Und es gibt Momente, in denen ich einfach nur vergessen möchte. Auslöschen, was gewesen ist. Immer dann, wenn der Schmerz zu groß wird und ich glaube, die Erinnerungen nicht mehr ertragen zu können. Ich suche manchmal immer noch den Anfang der Geschichte. Ab und an frage ich mich, ob er wirklich noch so wichtig ist. Ich weiß es nicht. Tief in mir bin ich immer noch auf der Suche, auch wenn es das Ende der Geschichte nicht mehr ändern wird. Aber vielleicht wird es dann leichter. Nur ein bisschen. Und vielleicht hilft es mir, eines Tages verstehen zu können. Wenn mir jemand gesagt hätte, wie unsere Ehe nur so kurze Zeit später enden wird, ich hätte ihn ausgelacht und denjenigen in die Kategorie „armer Irrer“ eingestuft. Niemals hätte ich mir das Ende so vorstellen können. Und niemals gedacht, wie viel ich aushalten muss. Und aushalten kann.

„Geben Sie mir meinen Mann zurück!“

10. November 2015. Tag 3. Tag 3 nach Stunde null, wie ich sie ab sofort nenne. Die Welt hat sich für mich aufgehört zu drehen. Still und leise. Seit drei Tagen weine ich, bete ich, habe Hoffnung, bin mutlos und dann wieder kampfbereit. Es ist eine Achterbahn der Gefühle. Es brennen gerade unzählige Kerzen für Dich und viele Menschen sind bei mir und Dir. Ich habe in sozialen Netzwerken gepostet, dass mir bitte alle, die mich kennen Kraft, Mut und Engel schicken sollen. Für Dich – und auch mich. Ich brauche jetzt mehr Kraft als ich selbst habe. Und die Resonanz ist unglaublich. Mir hilft es in diesem Moment, in dem ich mich selbst so schwach und hilflos fühle. Die Stunde null. Die ist am Freitag dem 7. November 2015. Du bist auf einem Seminar, ca. 30 km von hier und ich weiß, es kann spät werden. Du hast früher Feierabend gemacht und warst heute nur kurz zuhause, um Dich zu duschen, umzuziehen und die Sachen mitzunehmen, die Du für das Seminar brauchst. Ich gehe irgendwann ins Bett und warte nicht auf Dich.
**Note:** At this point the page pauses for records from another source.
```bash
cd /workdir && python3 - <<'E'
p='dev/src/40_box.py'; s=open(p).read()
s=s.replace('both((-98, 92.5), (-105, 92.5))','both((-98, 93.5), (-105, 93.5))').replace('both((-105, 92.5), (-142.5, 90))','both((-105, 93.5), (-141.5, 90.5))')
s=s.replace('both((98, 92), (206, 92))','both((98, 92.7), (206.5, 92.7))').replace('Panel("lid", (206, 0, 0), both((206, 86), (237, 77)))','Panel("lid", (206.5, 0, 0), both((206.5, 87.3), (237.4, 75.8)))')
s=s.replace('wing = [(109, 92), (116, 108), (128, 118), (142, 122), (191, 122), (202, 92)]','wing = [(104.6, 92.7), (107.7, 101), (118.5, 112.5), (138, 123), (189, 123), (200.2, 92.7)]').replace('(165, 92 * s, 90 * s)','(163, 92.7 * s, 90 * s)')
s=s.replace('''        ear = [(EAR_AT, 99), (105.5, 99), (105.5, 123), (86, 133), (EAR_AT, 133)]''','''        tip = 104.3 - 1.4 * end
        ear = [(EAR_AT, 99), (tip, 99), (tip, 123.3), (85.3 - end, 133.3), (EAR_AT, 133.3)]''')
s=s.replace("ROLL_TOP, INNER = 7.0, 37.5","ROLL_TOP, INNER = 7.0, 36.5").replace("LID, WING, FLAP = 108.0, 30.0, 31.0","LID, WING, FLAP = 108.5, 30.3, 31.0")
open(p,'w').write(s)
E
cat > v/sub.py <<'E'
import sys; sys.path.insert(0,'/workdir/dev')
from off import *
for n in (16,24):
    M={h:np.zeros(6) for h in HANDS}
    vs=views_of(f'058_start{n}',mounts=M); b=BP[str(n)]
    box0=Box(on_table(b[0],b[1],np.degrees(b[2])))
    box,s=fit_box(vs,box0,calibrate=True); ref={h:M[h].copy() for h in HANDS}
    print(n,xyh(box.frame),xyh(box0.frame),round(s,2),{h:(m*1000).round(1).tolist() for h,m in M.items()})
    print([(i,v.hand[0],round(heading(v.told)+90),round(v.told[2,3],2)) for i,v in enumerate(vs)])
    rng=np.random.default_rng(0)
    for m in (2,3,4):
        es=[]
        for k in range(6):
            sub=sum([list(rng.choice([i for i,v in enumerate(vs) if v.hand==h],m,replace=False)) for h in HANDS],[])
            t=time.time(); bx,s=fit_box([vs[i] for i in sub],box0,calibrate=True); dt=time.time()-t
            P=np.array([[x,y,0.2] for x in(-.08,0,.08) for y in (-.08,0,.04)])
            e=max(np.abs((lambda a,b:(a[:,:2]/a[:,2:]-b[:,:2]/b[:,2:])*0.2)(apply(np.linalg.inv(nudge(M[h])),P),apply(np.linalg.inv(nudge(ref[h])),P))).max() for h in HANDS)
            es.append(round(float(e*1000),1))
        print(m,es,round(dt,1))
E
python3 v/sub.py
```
Irgendwann spät am Abend höre ich, wie Du leise die Schlafzimmertür aufmachst und sagst: „Ich bin wieder da. Aber ich habe einen Kratzer ins Auto gefahren. Ist aber nicht schlimm. Schlaf weiter.“ Leise gehst Du zu Deiner Bettseite und nimmst Dein Kissen und Deine Decke, um – wie schon so lange – im Wohnzimmer zu schlafen. Mein schlaftrunkenes Ich registriert nur: „O.k. Du bist zuhause, Auto hat einen Kratzer. Es gibt Schlimmeres.“ Und ich schlafe weiter. Hätte ich geahnt, was mich am nächsten Morgen erwarten würde, dann hätte ich Dich nicht noch einmal alleine schlafen lassen. Ich hätte Dein altes „Ich“ festhalten wollen, mich an Dir festgehalten.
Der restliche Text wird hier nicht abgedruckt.